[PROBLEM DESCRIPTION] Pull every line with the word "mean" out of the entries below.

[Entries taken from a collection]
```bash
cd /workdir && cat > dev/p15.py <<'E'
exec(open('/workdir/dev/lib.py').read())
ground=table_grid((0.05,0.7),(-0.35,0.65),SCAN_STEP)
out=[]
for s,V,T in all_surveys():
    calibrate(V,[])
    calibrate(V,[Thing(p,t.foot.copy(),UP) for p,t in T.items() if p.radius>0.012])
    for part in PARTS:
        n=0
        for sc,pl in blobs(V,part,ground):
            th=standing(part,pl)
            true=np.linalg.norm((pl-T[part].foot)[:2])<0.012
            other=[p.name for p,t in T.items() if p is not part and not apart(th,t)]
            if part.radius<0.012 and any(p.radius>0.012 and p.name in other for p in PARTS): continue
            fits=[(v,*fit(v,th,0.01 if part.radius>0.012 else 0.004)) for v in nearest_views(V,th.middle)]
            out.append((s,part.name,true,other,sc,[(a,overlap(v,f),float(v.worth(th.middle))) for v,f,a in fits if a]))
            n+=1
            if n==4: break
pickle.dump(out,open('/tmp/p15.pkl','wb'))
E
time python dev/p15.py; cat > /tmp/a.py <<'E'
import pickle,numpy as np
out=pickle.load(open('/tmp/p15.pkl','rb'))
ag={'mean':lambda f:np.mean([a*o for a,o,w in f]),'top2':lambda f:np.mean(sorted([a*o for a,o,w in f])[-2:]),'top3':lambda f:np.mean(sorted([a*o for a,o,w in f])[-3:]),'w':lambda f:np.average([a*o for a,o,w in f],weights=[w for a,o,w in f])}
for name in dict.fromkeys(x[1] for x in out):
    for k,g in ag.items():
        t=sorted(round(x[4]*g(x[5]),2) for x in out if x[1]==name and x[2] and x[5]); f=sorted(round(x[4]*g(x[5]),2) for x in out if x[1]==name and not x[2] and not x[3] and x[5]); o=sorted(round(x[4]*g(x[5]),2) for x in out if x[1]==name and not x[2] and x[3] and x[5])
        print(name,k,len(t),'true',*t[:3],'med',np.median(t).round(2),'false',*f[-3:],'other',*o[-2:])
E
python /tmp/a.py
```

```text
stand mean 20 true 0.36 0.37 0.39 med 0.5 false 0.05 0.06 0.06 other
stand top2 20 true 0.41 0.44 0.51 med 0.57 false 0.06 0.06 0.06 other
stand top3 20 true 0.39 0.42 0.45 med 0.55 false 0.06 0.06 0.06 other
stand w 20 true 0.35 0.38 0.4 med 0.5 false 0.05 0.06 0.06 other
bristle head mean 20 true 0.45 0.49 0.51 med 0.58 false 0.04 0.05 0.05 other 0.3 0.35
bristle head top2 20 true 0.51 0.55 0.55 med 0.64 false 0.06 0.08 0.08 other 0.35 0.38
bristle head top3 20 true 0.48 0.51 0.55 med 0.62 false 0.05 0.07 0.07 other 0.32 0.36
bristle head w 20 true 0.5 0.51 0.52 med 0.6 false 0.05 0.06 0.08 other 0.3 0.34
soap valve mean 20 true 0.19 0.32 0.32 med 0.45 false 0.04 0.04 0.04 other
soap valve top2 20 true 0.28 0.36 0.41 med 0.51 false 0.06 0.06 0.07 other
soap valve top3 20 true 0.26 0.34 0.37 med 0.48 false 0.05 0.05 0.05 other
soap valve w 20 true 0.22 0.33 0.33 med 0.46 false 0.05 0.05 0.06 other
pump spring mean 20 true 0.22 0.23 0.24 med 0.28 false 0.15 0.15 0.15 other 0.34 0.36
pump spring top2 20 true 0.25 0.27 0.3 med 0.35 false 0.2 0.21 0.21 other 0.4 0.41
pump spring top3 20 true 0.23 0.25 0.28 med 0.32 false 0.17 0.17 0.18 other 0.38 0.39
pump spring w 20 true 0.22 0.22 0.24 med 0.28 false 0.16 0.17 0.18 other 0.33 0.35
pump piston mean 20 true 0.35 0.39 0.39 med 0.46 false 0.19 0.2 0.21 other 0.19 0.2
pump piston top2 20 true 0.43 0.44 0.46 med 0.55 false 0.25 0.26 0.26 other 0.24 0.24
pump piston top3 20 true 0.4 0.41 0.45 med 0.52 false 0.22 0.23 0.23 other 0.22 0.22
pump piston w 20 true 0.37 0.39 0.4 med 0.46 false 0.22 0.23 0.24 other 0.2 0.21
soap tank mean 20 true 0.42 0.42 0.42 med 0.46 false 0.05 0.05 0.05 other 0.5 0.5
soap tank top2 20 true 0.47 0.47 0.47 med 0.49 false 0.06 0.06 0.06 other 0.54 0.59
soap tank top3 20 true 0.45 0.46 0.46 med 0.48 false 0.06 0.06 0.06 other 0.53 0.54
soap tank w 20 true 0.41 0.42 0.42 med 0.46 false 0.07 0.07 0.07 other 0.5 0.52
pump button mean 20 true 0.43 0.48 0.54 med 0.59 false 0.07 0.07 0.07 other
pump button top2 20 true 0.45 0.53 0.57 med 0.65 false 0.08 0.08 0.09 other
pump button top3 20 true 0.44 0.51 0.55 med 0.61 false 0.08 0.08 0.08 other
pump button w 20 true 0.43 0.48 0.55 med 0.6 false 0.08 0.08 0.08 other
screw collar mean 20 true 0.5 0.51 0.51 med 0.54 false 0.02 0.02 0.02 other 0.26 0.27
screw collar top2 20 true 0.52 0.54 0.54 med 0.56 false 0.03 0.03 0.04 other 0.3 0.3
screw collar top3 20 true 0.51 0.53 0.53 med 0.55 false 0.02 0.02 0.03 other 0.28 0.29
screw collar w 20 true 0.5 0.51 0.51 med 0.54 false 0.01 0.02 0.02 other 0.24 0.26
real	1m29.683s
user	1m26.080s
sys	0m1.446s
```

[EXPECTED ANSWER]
ag={'mean':lambda f:np.mean([a*o for a,o,w in f]),'top2':lambda f:np.mean(sorted([a*o for a,o,w in f])[-2:]),'top3':lambda f:np.mean(sorted([a*o for a,o,w in f])[-3:]),'w':lambda f:np.average([a*o for a,o,w in f],weights=[w for a,o,w in f])}
stand mean 20 true 0.36 0.37 0.39 med 0.5 false 0.05 0.06 0.06 other
bristle head mean 20 true 0.45 0.49 0.51 med 0.58 false 0.04 0.05 0.05 other 0.3 0.35
soap valve mean 20 true 0.19 0.32 0.32 med 0.45 false 0.04 0.04 0.04 other
pump spring mean 20 true 0.22 0.23 0.24 med 0.28 false 0.15 0.15 0.15 other 0.34 0.36
pump piston mean 20 true 0.35 0.39 0.39 med 0.46 false 0.19 0.2 0.21 other 0.19 0.2
soap tank mean 20 true 0.42 0.42 0.42 med 0.46 false 0.05 0.05 0.05 other 0.5 0.5
pump button mean 20 true 0.43 0.48 0.54 med 0.59 false 0.07 0.07 0.07 other
screw collar mean 20 true 0.5 0.51 0.51 med 0.54 false 0.02 0.02 0.02 other 0.26 0.27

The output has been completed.